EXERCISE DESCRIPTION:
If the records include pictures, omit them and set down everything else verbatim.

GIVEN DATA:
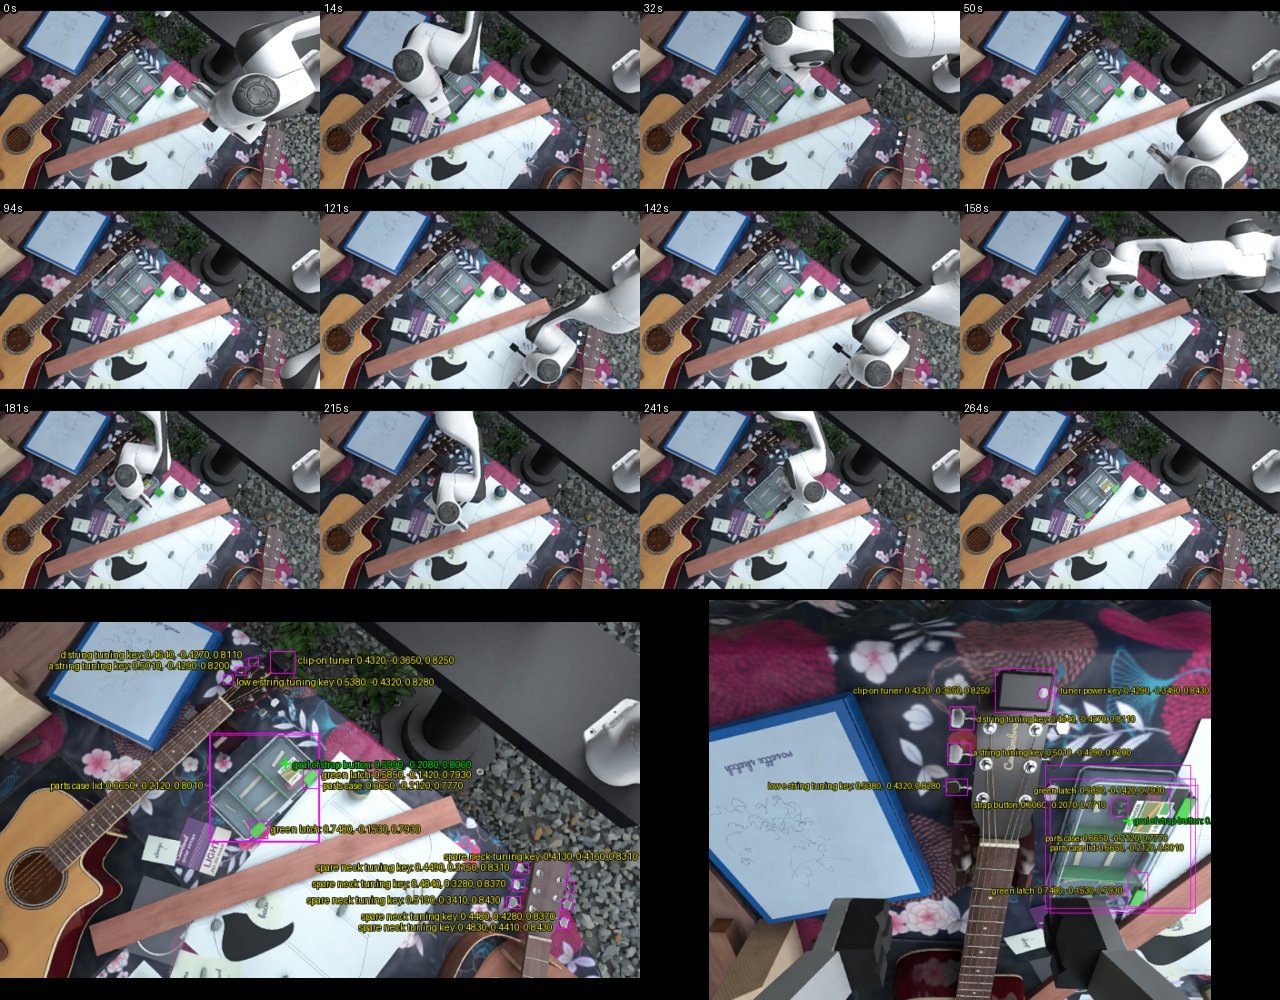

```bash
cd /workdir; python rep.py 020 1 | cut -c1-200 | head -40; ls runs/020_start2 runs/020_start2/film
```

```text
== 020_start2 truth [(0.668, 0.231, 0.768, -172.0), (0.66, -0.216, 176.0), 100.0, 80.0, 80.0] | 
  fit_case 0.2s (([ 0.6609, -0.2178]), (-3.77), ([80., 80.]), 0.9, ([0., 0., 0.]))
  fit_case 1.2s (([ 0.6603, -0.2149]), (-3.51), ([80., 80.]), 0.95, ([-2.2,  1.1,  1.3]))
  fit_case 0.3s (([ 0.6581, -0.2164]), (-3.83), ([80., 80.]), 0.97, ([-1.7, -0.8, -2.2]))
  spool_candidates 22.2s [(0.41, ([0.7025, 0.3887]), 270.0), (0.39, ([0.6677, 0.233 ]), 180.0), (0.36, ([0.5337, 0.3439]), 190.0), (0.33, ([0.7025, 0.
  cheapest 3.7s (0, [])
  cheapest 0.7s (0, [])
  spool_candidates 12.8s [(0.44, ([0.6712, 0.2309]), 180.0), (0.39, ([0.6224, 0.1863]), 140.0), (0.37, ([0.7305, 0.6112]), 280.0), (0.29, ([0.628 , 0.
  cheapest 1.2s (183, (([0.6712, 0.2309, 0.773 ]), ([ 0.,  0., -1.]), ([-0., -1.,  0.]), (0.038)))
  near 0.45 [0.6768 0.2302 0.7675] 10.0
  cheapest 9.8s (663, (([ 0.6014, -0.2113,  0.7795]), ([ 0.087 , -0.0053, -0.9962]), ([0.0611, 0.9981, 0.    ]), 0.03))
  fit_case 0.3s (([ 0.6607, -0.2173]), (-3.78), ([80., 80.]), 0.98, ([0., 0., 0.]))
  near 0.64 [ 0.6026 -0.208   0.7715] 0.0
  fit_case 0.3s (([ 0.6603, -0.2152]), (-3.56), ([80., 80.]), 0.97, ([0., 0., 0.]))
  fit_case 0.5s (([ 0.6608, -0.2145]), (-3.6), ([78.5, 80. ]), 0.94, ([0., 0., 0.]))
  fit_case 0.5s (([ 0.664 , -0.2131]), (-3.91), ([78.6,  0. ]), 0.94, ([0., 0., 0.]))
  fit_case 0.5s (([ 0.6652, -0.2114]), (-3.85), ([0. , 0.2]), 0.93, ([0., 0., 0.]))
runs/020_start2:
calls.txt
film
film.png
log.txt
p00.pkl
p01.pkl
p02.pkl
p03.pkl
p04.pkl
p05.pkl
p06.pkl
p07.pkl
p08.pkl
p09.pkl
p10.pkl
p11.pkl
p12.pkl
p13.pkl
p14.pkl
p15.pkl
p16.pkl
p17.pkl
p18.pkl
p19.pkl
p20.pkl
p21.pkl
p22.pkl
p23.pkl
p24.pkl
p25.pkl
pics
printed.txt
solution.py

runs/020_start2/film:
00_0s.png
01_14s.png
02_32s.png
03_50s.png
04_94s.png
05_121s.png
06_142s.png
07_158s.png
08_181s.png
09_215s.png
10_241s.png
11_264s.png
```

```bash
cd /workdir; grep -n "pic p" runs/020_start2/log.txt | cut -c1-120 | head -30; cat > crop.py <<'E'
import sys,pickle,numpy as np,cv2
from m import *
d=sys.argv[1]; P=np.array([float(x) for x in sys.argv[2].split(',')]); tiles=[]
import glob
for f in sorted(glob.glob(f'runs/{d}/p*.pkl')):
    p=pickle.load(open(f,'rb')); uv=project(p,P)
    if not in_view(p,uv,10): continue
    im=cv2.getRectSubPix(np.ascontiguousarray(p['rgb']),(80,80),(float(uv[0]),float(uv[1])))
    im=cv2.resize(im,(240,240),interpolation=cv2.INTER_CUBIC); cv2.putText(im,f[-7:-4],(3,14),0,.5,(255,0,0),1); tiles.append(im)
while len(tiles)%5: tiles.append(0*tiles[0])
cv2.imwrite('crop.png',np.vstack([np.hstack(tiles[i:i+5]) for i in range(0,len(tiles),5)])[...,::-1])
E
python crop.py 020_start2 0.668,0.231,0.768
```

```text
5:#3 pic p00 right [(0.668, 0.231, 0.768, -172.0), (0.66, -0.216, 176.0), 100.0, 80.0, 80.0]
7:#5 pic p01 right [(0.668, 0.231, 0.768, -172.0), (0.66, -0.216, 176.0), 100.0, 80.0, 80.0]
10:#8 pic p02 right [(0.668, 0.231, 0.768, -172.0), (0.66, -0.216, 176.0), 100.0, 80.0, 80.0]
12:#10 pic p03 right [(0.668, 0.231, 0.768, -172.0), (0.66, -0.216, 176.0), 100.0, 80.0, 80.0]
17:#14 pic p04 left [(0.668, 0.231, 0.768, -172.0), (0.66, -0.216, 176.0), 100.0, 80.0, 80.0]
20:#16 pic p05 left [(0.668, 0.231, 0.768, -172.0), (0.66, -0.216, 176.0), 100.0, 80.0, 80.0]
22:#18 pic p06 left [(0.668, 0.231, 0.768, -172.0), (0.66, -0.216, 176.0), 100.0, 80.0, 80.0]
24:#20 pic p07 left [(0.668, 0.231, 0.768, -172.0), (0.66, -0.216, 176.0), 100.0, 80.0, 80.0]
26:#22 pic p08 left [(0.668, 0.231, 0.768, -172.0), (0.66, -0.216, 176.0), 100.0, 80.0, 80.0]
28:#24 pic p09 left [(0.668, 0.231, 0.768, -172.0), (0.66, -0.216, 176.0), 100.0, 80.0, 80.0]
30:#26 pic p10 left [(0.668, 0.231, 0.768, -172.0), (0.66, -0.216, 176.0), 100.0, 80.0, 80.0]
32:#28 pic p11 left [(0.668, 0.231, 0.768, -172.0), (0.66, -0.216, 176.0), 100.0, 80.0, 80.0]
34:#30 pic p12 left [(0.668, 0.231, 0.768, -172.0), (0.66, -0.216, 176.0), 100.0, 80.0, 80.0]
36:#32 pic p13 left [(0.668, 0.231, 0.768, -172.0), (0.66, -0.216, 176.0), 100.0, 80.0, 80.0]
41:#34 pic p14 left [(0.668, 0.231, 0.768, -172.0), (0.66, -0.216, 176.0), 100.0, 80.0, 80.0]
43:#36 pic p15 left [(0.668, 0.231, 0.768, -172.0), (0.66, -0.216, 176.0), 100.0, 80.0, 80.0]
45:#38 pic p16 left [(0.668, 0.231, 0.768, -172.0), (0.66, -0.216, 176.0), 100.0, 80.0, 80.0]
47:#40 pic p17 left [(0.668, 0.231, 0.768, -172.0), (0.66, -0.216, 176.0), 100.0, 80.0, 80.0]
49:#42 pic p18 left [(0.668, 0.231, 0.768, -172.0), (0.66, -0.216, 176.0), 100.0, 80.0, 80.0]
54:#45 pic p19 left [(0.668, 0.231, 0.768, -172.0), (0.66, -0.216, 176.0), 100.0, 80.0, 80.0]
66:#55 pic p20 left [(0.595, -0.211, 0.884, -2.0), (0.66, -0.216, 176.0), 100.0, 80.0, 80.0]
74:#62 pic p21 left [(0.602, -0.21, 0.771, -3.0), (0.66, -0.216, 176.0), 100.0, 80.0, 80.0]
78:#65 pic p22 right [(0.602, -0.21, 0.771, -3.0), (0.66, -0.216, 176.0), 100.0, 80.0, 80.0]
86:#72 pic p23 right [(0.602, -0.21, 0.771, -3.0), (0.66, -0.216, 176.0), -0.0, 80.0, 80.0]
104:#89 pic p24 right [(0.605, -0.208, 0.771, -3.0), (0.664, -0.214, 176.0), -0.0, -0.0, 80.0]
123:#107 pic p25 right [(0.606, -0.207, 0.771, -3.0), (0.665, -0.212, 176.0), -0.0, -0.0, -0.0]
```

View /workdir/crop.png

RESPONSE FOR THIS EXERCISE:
```bash
cd /workdir; python rep.py 020 1 | cut -c1-200 | head -40; ls runs/020_start2 runs/020_start2/film
```

```text
== 020_start2 truth [(0.668, 0.231, 0.768, -172.0), (0.66, -0.216, 176.0), 100.0, 80.0, 80.0] | 
  fit_case 0.2s (([ 0.6609, -0.2178]), (-3.77), ([80., 80.]), 0.9, ([0., 0., 0.]))
  fit_case 1.2s (([ 0.6603, -0.2149]), (-3.51), ([80., 80.]), 0.95, ([-2.2,  1.1,  1.3]))
  fit_case 0.3s (([ 0.6581, -0.2164]), (-3.83), ([80., 80.]), 0.97, ([-1.7, -0.8, -2.2]))
  spool_candidates 22.2s [(0.41, ([0.7025, 0.3887]), 270.0), (0.39, ([0.6677, 0.233 ]), 180.0), (0.36, ([0.5337, 0.3439]), 190.0), (0.33, ([0.7025, 0.
  cheapest 3.7s (0, [])
  cheapest 0.7s (0, [])
  spool_candidates 12.8s [(0.44, ([0.6712, 0.2309]), 180.0), (0.39, ([0.6224, 0.1863]), 140.0), (0.37, ([0.7305, 0.6112]), 280.0), (0.29, ([0.628 , 0.
  cheapest 1.2s (183, (([0.6712, 0.2309, 0.773 ]), ([ 0.,  0., -1.]), ([-0., -1.,  0.]), (0.038)))
  near 0.45 [0.6768 0.2302 0.7675] 10.0
  cheapest 9.8s (663, (([ 0.6014, -0.2113,  0.7795]), ([ 0.087 , -0.0053, -0.9962]), ([0.0611, 0.9981, 0.    ]), 0.03))
  fit_case 0.3s (([ 0.6607, -0.2173]), (-3.78), ([80., 80.]), 0.98, ([0., 0., 0.]))
  near 0.64 [ 0.6026 -0.208   0.7715] 0.0
  fit_case 0.3s (([ 0.6603, -0.2152]), (-3.56), ([80., 80.]), 0.97, ([0., 0., 0.]))
  fit_case 0.5s (([ 0.6608, -0.2145]), (-3.6), ([78.5, 80. ]), 0.94, ([0., 0., 0.]))
  fit_case 0.5s (([ 0.664 , -0.2131]), (-3.91), ([78.6,  0. ]), 0.94, ([0., 0., 0.]))
  fit_case 0.5s (([ 0.6652, -0.2114]), (-3.85), ([0. , 0.2]), 0.93, ([0., 0., 0.]))
runs/020_start2:
calls.txt
film
film.png
log.txt
p00.pkl
p01.pkl
p02.pkl
p03.pkl
p04.pkl
p05.pkl
p06.pkl
p07.pkl
p08.pkl
p09.pkl
p10.pkl
p11.pkl
p12.pkl
p13.pkl
p14.pkl
p15.pkl
p16.pkl
p17.pkl
p18.pkl
p19.pkl
p20.pkl
p21.pkl
p22.pkl
p23.pkl
p24.pkl
p25.pkl
pics
printed.txt
solution.py

runs/020_start2/film:
00_0s.png
01_14s.png
02_32s.png
03_50s.png
04_94s.png
05_121s.png
06_142s.png
07_158s.png
08_181s.png
09_215s.png
10_241s.png
11_264s.png
```

```bash
cd /workdir; grep -n "pic p" runs/020_start2/log.txt | cut -c1-120 | head -30; cat > crop.py <<'E'
import sys,pickle,numpy as np,cv2
from m import *
d=sys.argv[1]; P=np.array([float(x) for x in sys.argv[2].split(',')]); tiles=[]
import glob
for f in sorted(glob.glob(f'runs/{d}/p*.pkl')):
    p=pickle.load(open(f,'rb')); uv=project(p,P)
    if not in_view(p,uv,10): continue
    im=cv2.getRectSubPix(np.ascontiguousarray(p['rgb']),(80,80),(float(uv[0]),float(uv[1])))
    im=cv2.resize(im,(240,240),interpolation=cv2.INTER_CUBIC); cv2.putText(im,f[-7:-4],(3,14),0,.5,(255,0,0),1); tiles.append(im)
while len(tiles)%5: tiles.append(0*tiles[0])
cv2.imwrite('crop.png',np.vstack([np.hstack(tiles[i:i+5]) for i in range(0,len(tiles),5)])[...,::-1])
E
python crop.py 020_start2 0.668,0.231,0.768
```

```text
5:#3 pic p00 right [(0.668, 0.231, 0.768, -172.0), (0.66, -0.216, 176.0), 100.0, 80.0, 80.0]
7:#5 pic p01 right [(0.668, 0.231, 0.768, -172.0), (0.66, -0.216, 176.0), 100.0, 80.0, 80.0]
10:#8 pic p02 right [(0.668, 0.231, 0.768, -172.0), (0.66, -0.216, 176.0), 100.0, 80.0, 80.0]
12:#10 pic p03 right [(0.668, 0.231, 0.768, -172.0), (0.66, -0.216, 176.0), 100.0, 80.0, 80.0]
17:#14 pic p04 left [(0.668, 0.231, 0.768, -172.0), (0.66, -0.216, 176.0), 100.0, 80.0, 80.0]
20:#16 pic p05 left [(0.668, 0.231, 0.768, -172.0), (0.66, -0.216, 176.0), 100.0, 80.0, 80.0]
22:#18 pic p06 left [(0.668, 0.231, 0.768, -172.0), (0.66, -0.216, 176.0), 100.0, 80.0, 80.0]
24:#20 pic p07 left [(0.668, 0.231, 0.768, -172.0), (0.66, -0.216, 176.0), 100.0, 80.0, 80.0]
26:#22 pic p08 left [(0.668, 0.231, 0.768, -172.0), (0.66, -0.216, 176.0), 100.0, 80.0, 80.0]
28:#24 pic p09 left [(0.668, 0.231, 0.768, -172.0), (0.66, -0.216, 176.0), 100.0, 80.0, 80.0]
30:#26 pic p10 left [(0.668, 0.231, 0.768, -172.0), (0.66, -0.216, 176.0), 100.0, 80.0, 80.0]
32:#28 pic p11 left [(0.668, 0.231, 0.768, -172.0), (0.66, -0.216, 176.0), 100.0, 80.0, 80.0]
34:#30 pic p12 left [(0.668, 0.231, 0.768, -172.0), (0.66, -0.216, 176.0), 100.0, 80.0, 80.0]
36:#32 pic p13 left [(0.668, 0.231, 0.768, -172.0), (0.66, -0.216, 176.0), 100.0, 80.0, 80.0]
41:#34 pic p14 left [(0.668, 0.231, 0.768, -172.0), (0.66, -0.216, 176.0), 100.0, 80.0, 80.0]
43:#36 pic p15 left [(0.668, 0.231, 0.768, -172.0), (0.66, -0.216, 176.0), 100.0, 80.0, 80.0]
45:#38 pic p16 left [(0.668, 0.231, 0.768, -172.0), (0.66, -0.216, 176.0), 100.0, 80.0, 80.0]
47:#40 pic p17 left [(0.668, 0.231, 0.768, -172.0), (0.66, -0.216, 176.0), 100.0, 80.0, 80.0]
49:#42 pic p18 left [(0.668, 0.231, 0.768, -172.0), (0.66, -0.216, 176.0), 100.0, 80.0, 80.0]
54:#45 pic p19 left [(0.668, 0.231, 0.768, -172.0), (0.66, -0.216, 176.0), 100.0, 80.0, 80.0]
66:#55 pic p20 left [(0.595, -0.211, 0.884, -2.0), (0.66, -0.216, 176.0), 100.0, 80.0, 80.0]
74:#62 pic p21 left [(0.602, -0.21, 0.771, -3.0), (0.66, -0.216, 176.0), 100.0, 80.0, 80.0]
78:#65 pic p22 right [(0.602, -0.21, 0.771, -3.0), (0.66, -0.216, 176.0), 100.0, 80.0, 80.0]
86:#72 pic p23 right [(0.602, -0.21, 0.771, -3.0), (0.66, -0.216, 176.0), -0.0, 80.0, 80.0]
104:#89 pic p24 right [(0.605, -0.208, 0.771, -3.0), (0.664, -0.214, 176.0), -0.0, -0.0, 80.0]
123:#107 pic p25 right [(0.606, -0.207, 0.771, -3.0), (0.665, -0.212, 176.0), -0.0, -0.0, -0.0]
```

View /workdir/crop.png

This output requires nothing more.